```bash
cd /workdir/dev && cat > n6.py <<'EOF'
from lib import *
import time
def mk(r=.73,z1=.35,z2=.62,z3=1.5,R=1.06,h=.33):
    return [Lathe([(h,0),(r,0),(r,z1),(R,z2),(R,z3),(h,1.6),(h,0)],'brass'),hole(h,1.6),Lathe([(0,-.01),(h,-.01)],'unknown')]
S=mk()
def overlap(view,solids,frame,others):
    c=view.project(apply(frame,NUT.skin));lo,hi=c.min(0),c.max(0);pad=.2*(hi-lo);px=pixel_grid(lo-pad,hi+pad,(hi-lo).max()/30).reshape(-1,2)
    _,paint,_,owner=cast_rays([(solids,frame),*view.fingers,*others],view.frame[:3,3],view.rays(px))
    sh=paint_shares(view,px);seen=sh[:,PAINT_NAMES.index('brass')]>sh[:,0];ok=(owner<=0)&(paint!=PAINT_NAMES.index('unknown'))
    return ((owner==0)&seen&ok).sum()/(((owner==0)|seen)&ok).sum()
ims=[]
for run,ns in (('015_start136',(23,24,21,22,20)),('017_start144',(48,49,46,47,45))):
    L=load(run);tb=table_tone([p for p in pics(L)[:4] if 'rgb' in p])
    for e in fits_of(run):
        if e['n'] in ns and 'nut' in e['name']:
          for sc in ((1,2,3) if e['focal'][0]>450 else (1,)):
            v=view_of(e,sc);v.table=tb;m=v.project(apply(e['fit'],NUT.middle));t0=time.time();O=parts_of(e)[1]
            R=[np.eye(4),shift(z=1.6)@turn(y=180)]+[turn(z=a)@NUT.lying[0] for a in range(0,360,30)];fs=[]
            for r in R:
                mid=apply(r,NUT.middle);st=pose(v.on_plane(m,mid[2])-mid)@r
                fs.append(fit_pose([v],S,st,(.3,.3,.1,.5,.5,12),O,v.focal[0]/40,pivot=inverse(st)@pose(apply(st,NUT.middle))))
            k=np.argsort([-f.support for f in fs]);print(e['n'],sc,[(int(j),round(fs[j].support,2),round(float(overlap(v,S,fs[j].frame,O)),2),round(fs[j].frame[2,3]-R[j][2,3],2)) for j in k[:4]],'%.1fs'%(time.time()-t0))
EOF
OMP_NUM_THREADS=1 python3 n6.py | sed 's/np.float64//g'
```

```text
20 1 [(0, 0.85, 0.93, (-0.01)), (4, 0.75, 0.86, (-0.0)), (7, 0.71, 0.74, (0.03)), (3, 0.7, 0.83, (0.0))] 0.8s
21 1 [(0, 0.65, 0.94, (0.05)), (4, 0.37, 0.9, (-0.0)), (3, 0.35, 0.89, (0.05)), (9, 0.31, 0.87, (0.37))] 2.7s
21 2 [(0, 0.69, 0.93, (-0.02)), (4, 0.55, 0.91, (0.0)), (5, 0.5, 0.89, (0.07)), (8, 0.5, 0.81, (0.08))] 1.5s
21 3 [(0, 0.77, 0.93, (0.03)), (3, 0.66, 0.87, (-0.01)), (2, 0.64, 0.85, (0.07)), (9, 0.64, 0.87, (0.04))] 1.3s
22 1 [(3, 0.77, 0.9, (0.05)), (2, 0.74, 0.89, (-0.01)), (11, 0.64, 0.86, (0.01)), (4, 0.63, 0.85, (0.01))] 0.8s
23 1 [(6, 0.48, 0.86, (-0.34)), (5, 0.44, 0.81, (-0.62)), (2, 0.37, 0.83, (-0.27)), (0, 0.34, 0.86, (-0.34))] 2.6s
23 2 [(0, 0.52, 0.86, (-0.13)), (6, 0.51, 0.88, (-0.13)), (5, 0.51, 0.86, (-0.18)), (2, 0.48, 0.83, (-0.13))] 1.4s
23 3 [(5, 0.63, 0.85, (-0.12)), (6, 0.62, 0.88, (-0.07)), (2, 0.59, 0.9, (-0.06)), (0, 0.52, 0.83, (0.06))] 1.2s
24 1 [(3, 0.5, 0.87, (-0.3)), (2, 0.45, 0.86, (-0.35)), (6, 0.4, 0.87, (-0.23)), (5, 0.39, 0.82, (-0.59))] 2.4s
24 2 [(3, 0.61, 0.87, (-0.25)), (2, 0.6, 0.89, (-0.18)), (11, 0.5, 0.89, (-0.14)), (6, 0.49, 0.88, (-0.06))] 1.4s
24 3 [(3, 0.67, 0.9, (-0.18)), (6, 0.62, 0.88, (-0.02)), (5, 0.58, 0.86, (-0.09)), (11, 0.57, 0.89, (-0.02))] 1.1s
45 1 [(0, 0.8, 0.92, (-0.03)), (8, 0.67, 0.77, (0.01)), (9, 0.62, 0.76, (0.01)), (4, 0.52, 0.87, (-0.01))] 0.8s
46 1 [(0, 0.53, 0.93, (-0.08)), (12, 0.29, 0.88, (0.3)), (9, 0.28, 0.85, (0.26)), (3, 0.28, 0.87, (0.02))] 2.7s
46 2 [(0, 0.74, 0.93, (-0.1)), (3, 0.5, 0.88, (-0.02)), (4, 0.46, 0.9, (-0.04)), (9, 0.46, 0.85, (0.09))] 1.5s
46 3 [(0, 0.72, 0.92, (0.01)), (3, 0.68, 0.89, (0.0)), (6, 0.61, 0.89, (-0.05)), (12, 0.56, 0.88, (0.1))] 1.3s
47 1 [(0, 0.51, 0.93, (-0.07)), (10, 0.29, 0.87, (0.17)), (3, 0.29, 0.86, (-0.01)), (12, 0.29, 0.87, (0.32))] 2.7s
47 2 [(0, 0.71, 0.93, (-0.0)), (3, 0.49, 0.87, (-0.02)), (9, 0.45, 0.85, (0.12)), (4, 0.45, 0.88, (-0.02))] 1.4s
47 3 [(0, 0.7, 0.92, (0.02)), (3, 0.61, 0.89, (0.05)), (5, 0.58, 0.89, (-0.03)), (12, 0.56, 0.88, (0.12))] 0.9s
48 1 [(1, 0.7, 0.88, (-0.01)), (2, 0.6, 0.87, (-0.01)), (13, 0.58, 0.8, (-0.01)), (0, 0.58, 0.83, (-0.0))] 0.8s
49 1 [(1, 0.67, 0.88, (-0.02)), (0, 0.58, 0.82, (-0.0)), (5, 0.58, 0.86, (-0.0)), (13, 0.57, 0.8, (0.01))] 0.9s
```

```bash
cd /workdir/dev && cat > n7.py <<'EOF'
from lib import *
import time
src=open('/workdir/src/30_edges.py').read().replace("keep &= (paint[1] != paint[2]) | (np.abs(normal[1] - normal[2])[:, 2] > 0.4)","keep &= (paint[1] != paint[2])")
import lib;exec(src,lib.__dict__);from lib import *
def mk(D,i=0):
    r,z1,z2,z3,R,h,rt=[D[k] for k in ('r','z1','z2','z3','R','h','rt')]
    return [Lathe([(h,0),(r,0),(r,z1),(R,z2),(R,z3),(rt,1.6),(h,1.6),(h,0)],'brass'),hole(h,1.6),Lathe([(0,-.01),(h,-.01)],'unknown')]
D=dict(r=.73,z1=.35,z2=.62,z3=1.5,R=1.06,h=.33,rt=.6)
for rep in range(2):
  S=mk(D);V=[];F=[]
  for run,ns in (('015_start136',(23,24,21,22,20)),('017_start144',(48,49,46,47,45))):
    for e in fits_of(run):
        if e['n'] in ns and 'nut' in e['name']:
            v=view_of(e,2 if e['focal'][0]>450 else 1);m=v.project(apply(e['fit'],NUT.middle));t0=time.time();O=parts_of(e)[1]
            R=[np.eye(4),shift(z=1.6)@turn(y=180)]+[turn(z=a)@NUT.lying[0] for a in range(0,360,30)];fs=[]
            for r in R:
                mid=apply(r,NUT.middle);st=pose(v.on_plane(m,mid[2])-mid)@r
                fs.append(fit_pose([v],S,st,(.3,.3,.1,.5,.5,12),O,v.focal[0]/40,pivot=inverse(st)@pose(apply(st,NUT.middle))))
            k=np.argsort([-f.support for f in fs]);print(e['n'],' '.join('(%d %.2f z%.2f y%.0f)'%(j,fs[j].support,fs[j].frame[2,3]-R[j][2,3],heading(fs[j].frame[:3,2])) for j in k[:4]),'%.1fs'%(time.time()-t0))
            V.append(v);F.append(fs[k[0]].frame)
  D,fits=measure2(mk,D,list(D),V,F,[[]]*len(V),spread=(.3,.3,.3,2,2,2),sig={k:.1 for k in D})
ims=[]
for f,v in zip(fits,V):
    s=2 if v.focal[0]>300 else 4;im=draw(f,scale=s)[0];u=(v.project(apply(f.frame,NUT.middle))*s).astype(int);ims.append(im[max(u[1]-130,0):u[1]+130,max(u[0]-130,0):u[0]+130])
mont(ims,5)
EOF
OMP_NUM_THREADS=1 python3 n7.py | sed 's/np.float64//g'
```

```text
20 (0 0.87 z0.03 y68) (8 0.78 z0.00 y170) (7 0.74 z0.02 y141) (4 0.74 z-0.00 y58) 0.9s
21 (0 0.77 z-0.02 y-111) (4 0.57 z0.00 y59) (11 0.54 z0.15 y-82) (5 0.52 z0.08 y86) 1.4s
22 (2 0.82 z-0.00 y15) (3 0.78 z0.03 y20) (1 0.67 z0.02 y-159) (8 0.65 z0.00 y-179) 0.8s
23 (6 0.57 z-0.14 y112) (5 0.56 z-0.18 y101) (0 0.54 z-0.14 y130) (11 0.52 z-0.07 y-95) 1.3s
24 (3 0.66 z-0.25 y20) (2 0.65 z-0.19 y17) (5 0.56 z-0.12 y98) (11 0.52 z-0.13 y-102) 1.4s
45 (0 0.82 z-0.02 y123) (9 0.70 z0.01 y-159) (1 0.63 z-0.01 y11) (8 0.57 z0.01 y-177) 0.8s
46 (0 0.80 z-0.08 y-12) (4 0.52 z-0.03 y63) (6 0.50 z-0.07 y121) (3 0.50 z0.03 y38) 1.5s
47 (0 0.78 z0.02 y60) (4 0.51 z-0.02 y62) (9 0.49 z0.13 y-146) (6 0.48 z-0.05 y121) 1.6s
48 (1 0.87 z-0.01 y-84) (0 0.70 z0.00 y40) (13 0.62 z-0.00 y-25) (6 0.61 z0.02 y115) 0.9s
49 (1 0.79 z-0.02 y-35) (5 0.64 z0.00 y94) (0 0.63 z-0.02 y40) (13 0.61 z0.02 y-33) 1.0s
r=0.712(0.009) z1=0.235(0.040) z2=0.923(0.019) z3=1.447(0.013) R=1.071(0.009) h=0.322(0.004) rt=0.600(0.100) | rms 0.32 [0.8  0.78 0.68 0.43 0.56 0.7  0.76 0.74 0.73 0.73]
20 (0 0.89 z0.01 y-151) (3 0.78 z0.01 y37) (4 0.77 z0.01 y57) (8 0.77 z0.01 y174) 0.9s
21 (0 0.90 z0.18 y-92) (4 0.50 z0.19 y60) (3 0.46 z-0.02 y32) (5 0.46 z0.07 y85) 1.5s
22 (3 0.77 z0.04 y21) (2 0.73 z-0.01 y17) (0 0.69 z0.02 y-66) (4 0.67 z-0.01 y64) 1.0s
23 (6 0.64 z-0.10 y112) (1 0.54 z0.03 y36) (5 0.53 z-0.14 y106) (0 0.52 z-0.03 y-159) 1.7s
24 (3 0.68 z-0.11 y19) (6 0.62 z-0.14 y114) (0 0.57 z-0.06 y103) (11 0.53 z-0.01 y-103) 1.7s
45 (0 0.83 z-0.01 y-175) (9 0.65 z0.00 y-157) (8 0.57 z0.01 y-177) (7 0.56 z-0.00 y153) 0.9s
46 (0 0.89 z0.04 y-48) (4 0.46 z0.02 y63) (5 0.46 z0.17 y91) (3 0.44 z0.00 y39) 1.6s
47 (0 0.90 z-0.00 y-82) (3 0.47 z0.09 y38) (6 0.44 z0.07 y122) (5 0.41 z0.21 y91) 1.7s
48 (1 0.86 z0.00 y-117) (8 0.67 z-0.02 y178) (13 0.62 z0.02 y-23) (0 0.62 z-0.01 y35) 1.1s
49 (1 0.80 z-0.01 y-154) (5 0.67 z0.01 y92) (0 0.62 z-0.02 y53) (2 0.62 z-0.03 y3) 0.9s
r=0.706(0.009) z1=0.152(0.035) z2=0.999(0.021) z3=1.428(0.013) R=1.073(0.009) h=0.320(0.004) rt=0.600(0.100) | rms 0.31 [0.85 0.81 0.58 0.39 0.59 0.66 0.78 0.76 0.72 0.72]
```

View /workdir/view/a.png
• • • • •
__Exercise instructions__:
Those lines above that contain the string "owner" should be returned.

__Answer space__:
    _,paint,_,owner=cast_rays([(solids,frame),*view.fingers,*others],view.frame[:3,3],view.rays(px))
    sh=paint_shares(view,px);seen=sh[:,PAINT_NAMES.index('brass')]>sh[:,0];ok=(owner<=0)&(paint!=PAINT_NAMES.index('unknown'))
    return ((owner==0)&seen&ok).sum()/(((owner==0)|seen)&ok).sum()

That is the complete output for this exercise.